Reactor dynamics of in-pin fuel motion in fast breeder reactors

Abstract

Abstract In-pin fuel motion is a multi-phase hydrodynamic movement of molten fuel inside the fuel pins of a fast reactor during a core disruptive accident. This study focuses on the potential consequences of this phenomenon on fast breeder reactor dynamics during an unprotected transient overpower (UTOP) accident. An in-house developed solver is benchmarked with the CABRI-E9bis test to addresses the complex interplay of hydrodynamic forces. It is deduced that in slow overpower, molten fuel hydrodynamics is dominated by gravity and solidification blockage.

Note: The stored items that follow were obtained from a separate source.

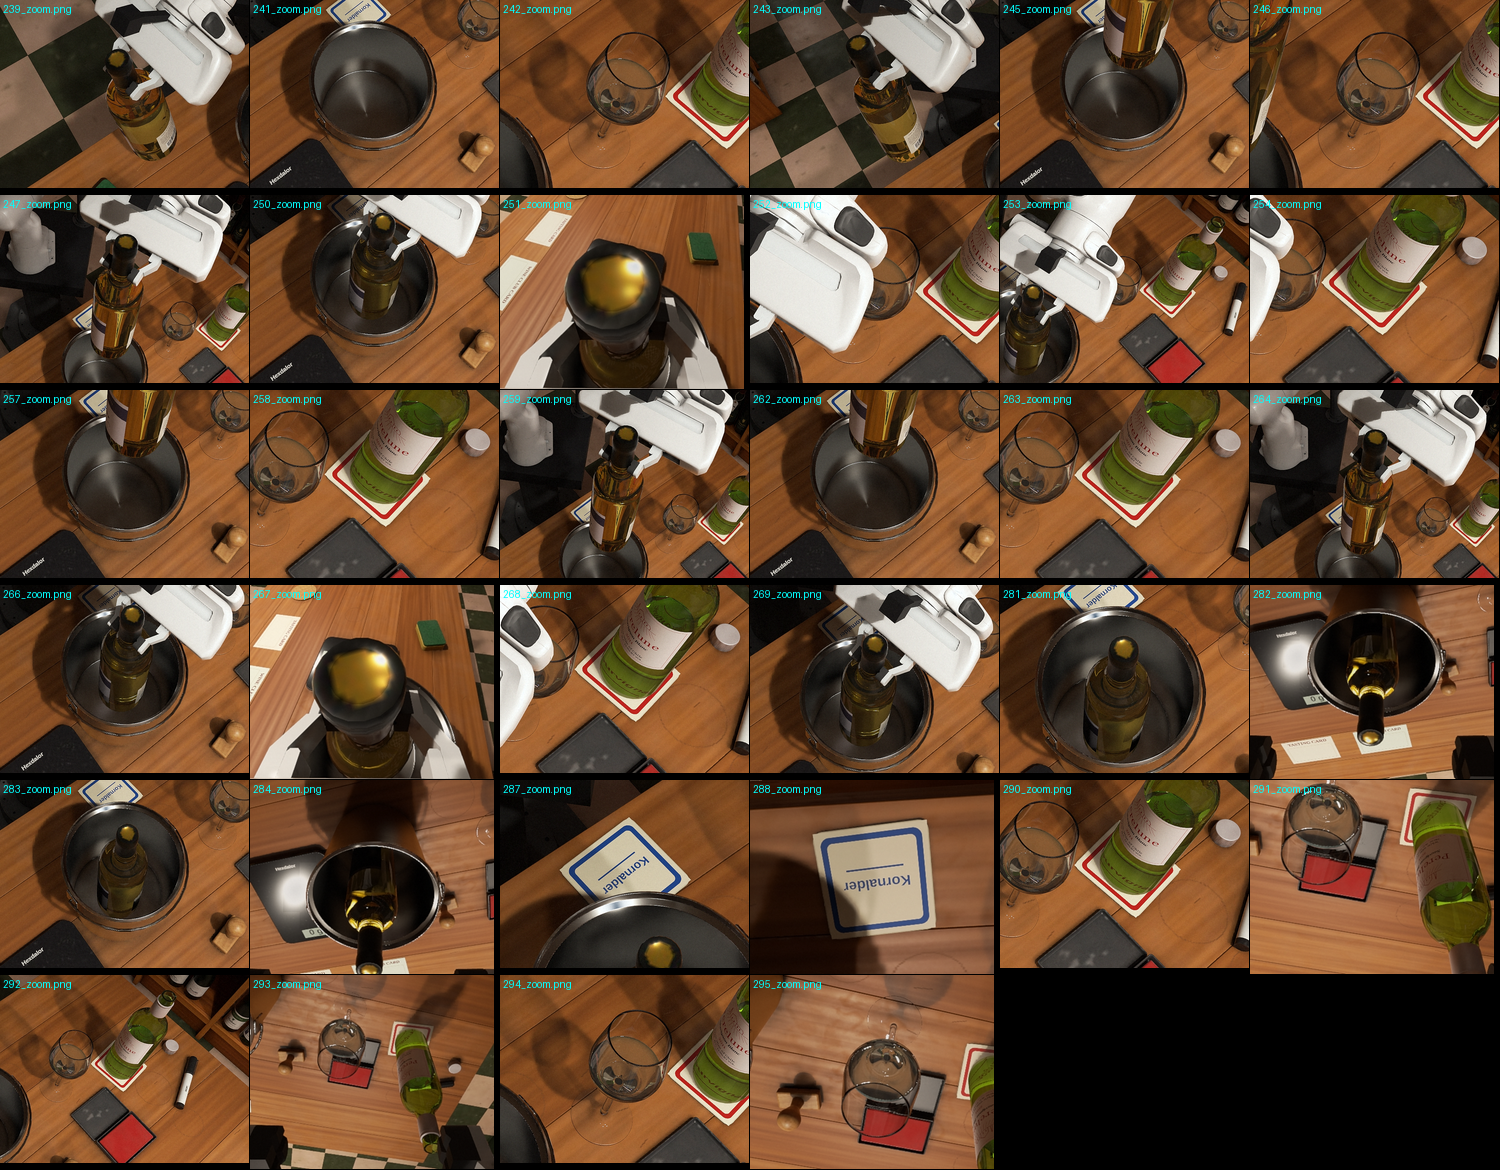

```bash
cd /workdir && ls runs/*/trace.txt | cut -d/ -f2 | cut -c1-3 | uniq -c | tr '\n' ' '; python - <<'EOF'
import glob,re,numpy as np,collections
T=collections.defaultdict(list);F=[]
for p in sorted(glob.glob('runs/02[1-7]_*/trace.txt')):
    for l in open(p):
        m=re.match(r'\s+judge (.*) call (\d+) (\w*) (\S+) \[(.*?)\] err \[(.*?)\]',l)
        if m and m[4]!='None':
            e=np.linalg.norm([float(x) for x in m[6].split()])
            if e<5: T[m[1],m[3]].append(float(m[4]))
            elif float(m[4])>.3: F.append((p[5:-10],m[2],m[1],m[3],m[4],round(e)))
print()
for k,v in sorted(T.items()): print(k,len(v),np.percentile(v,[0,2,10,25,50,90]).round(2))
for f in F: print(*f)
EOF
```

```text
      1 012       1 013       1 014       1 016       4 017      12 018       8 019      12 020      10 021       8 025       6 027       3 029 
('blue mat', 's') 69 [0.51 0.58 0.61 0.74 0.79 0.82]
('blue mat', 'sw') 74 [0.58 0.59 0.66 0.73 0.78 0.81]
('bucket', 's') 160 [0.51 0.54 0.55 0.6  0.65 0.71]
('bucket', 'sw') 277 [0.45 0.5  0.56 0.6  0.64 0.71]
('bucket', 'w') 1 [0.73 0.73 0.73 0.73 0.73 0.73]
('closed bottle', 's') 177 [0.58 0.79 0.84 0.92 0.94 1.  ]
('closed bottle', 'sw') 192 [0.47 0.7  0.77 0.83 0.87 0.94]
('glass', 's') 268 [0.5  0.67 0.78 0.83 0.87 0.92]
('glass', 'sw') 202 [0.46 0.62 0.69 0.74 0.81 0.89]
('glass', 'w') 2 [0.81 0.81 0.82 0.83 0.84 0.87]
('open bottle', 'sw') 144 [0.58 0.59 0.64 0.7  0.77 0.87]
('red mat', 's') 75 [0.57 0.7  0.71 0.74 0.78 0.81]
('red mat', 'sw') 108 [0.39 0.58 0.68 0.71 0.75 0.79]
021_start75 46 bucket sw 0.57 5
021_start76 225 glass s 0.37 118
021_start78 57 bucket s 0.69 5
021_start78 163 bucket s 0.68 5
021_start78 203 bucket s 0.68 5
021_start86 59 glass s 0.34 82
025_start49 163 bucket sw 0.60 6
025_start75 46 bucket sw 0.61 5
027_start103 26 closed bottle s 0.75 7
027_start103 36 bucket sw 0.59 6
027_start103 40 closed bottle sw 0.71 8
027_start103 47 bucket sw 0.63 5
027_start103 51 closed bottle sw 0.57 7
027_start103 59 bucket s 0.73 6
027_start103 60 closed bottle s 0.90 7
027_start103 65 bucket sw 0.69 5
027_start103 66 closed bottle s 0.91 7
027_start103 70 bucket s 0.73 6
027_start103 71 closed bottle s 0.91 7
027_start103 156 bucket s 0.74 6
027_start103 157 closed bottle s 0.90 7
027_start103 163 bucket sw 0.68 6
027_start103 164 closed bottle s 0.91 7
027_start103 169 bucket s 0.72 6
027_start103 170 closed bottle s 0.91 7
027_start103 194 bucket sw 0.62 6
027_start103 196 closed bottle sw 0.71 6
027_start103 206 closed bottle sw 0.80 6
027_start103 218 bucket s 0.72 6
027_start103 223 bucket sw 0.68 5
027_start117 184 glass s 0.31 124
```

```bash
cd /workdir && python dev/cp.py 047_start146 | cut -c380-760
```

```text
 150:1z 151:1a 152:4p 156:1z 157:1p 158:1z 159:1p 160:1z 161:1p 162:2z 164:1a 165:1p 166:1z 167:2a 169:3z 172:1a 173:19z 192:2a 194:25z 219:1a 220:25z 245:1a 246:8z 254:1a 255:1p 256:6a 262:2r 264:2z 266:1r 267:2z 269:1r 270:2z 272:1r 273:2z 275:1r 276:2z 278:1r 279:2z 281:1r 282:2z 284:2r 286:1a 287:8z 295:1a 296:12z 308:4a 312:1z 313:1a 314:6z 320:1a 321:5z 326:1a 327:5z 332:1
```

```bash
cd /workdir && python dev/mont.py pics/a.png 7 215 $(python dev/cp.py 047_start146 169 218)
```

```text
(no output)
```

Next, the solver is integrated with an in-house reactor dynamics code ‘PREDIS’ to simulate UTOP under the effect of in-pin fuel motion. A 500 MWe mixed oxide fuel based fast reactor is chosen for analyses. Results show that in-pin fuel motion generates a negative reactivity feedback of the order of −0.45 $. This results in a reduced peak power (182%) and stabilized state power (175%). Damage to the reactor core is contained more effectively. It is found that in a beginning of equilibrium core (BOEC), high internal pressure of the fuel pin does not permit molten fuel vaporization at high temperatures. Higher reactivity insertion rates of up to 20 pcm/s are also countered with in-pin fuel motion. From this study, it is inferred that in-pin fuel motion feedback enhances the inherent safety features of fast reactors during UTOP. It scales in magnitude with the fuel Doppler, and is therefore an important parameter for future safety analyses of oxide fuelled fast reactors.